Luna ha 20 anni - 14 in meno di me, precisa, e mentre io ho appena avuto il mio primogenito, lei è al terzo figlio. Gli altri due sono rimasti in Bolivia con sua madre e la famiglia di lei (una famiglia allargata, con legami di sangue variamente intrecciati, dove gli uomini sono solo zii o nonni, mentre padri e mariti sono quasi assenti).

Luna è irregolare, faceva le pulizie in nero, poi ha incontrato un suo coetaneo peruviano, muratore, irregolare pure lui, si sono innamorati ed è rimasta incinta. Incinta e anche disoccupata: la famiglia per cui lavorava le ha chiesto di non presentarsi più - E' vietato far lavorare le donne in stato di gravidanza - le hanno detto.

Luna ha paura che un giorno la polizia fermi per strada il suo compagno e lo esplella immediatamente perché senza permesso, lasciandola ad aspettarlo in ansia, sola, senza lavoro e con l'affitto da pagare. Non è giusto - mi dice - che ti possano mandare via così, da un momento all'altro, abbandonare la casa, il lavoro e la famiglia.
No, non è giusto.


Samuela ha 24 anni ed è filippina. Suo padre e sua madre sono in Italia da 20 anni con un regolare permesso di soggiorno, lei ha deciso di raggiungerli solo 2 anni fa: quando è nata la sua prima figlia si è sentita in dovere di emigrare per provvedere dignitosamente al suo mantenimento, senza caricarla sulle spalle, già oberate, dei suoi genitori. Così ha affidato la piccola al marito e alla madre di lui, proprio come i suoi genitori avevano affidato lei alla nonna materna, ed è venuta a Milano, ma ormai era maggiorenne e non ha potuto usufruire del ricongiungimento familiare.

Qui in Italia Samuela ha conosciuto Josef, un ragazzo di 20 anni, immigrato illegalmente dal Senegal, che lavora dalle parti di Brescia: sono stati insieme poco tempo e si erano già lasciati quando lei ha scoperto di essere incinta. Lui le ha chiesto di abortire, ma Samuela non ne ha voluto sentir parlare - e Josef qualche giorno fa è venuto in ospedale per riconoscere il bambino.

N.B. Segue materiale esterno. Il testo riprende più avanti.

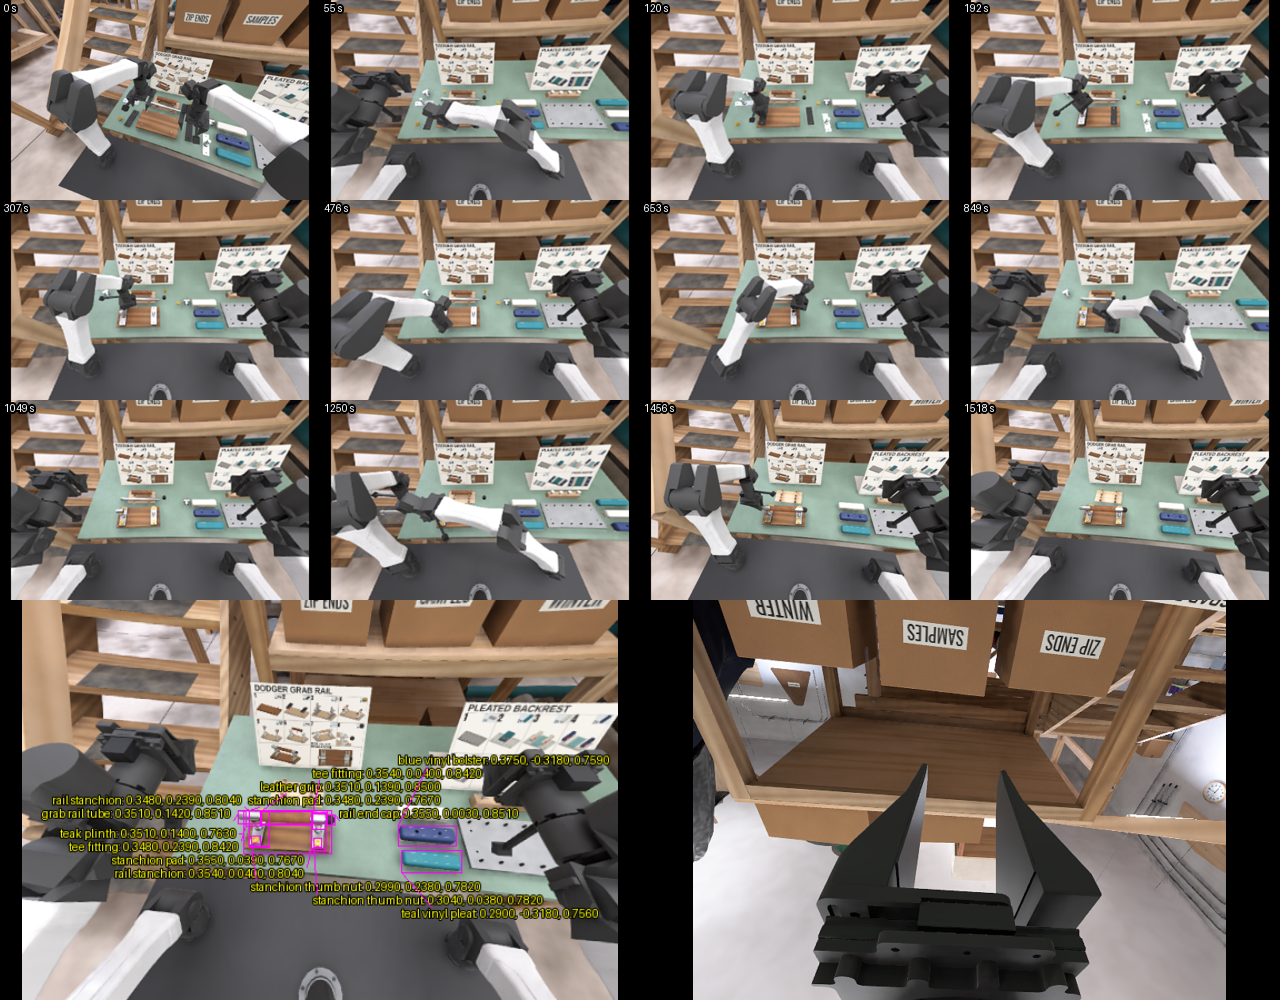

Samuela faceva la badante, ovviamente in nero (anche se le pagavano 1 mese di ferie e la tredicesima) - quando è rimasta incinta ha dovuto smettere e la famiglia della sua assistita - "la nonna", come la chiama lei - ne ha approfittato per mandarla in un'ospizio.
Grazie alla gravidanza, Samuela è riuscita ad ottenere un permesso di soggiorno per motivi di salute. Adesso, però, dubita che sia stata una buona idea: il permesso non è più rinnovabile trascorsi 6 mesi dal parto e per ottenerlo ha dovuto dichiarare la propria residenza - casa dei suoi genitori, ovviamente, dove però vivono altri 5 suoi parenti, non tutti regolari.

Bimba è pakistana: non parla né italiano né inglese - siede fuori dalla sala visite e riesce a farmi capire, in qualche modo, che aspetta suo marito perché le traduca cosa dicono i dottori. Immagino quanto deve essersi sentita persa in questi giorni di degenza in quel porto di mare che è la Mangiagalli di Milano - mi sono sentita persa io che non ho problemi di idioma.
Bimba dimostra più o meno la mia età, le chiedo a gesti se quel fagottino nella culla è il suo primo figlio. Sorride stupita e scuote il capo, poi fa un gesto con la mano: 4.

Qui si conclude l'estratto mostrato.